Николенька, видя, что от человека, ему уже знакомого, ожидать беды не приходится, вернулся к своим печатям, а Маликульмульк тихонько отошел от стола. Кузьминишна вывела его из комнаты, притворила дверь и сказала:
— Тебя,
— И не думал приваживать, Кузьминишна. Давай пойдем, поглядим — сама убедишься, что ее в моей комнате нет.
Но няня, увидев бесконечную витую лестницу, подниматься раздумала.
— Сковырнусь — и костей не соберу. Ладно уж, коли ты, батюшка, сказал, что ее там нет, стало быть, и нет.
— Мне, Кузьминишна, нужно фрак почистить и отутюжить, сорочка свежая нужна… чулки! Сегодня в приличный дом зван, так не могу ж идти, словно после спячки из берлоги вылез.
— А что, там и невесты есть?
— Может, и есть.
— Ахти мне! Живо неси сверху фрак, я сейчас девок заставлю!.. Разленились!.. И Савку-перукмахера кликну. У него такие помады есть — сверкают, как алмаз, и волосы не топорщатся. И пудра для волос — не хочешь напудрить, как их сиятельство?
— Нет, Кузьминишна, это почтенные люди пудрят, а я кто? Я — Мироброд, — отвечал Маликульмульк, балуясь.
Но старушка понятливо покивала.
— Мироброд и есть, батюшка. Все по миру бродишь… а домишка-то своего и нет… а пора бы…
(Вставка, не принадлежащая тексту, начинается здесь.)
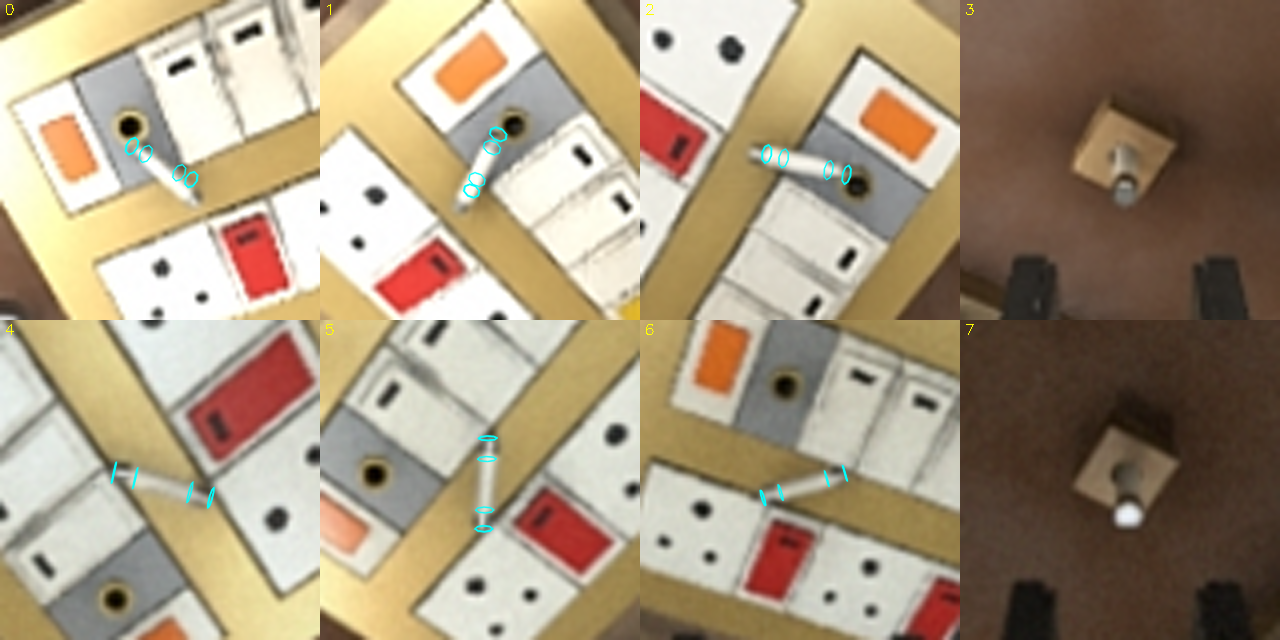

Маликульмульк взобрался в свое жилище, снял с гвоздя фрак, вытащил из сундучка невысокую стопку сорочек, отыскал и чулки. Все это добро он потащил вниз — и оказалось, что хитрая Кузьминишна не ушла ругать девок, а забралась под лестницу и ждет. Видимо, она все же не поверила и хотела увидеть, как Тараторка, боязливо озираясь, сбегает с лестницы.
Два часа спустя философ поглядел в зеркало и сам себя не узнал. Темные вьющиеся волосы его были напомажены и убраны — волосок к волоску. Сорочка сверкала белизной (он даже не был уверен, что это его сорочка, а не одна из старых княжеских). Фрак — будто его только что принесли от портного и лишь успели снять бумажки, которыми обыкновенно портные оборачивают пуговицы. Чулки изумительной свежести, панталоны неузнаваемы, словно не на них сегодня был опрокинут соусник.
К тому времени вернулась Варвара Васильевна, оценила старания своих девок и дала Маликульмульку последние наставления, как вести себя с графиней: даже если заврется вконец, виду не подавать, все ее враки стараться запомнить, а также выяснить, где сия дама поселилась.
Тараторка меж тем все не появлялась, и ясно было — вот-вот княгиня узнает, что воспитанница пропала. Няня Кузьминишна стояла в уголке ни жива ни мертва. Сейчас она уже явно корила себя за то, что не подняла переполох.
— Скрипка! — вспомнил вдруг Маликульмульк. — Все думал — надо взять, надо взять! И оставил наверху!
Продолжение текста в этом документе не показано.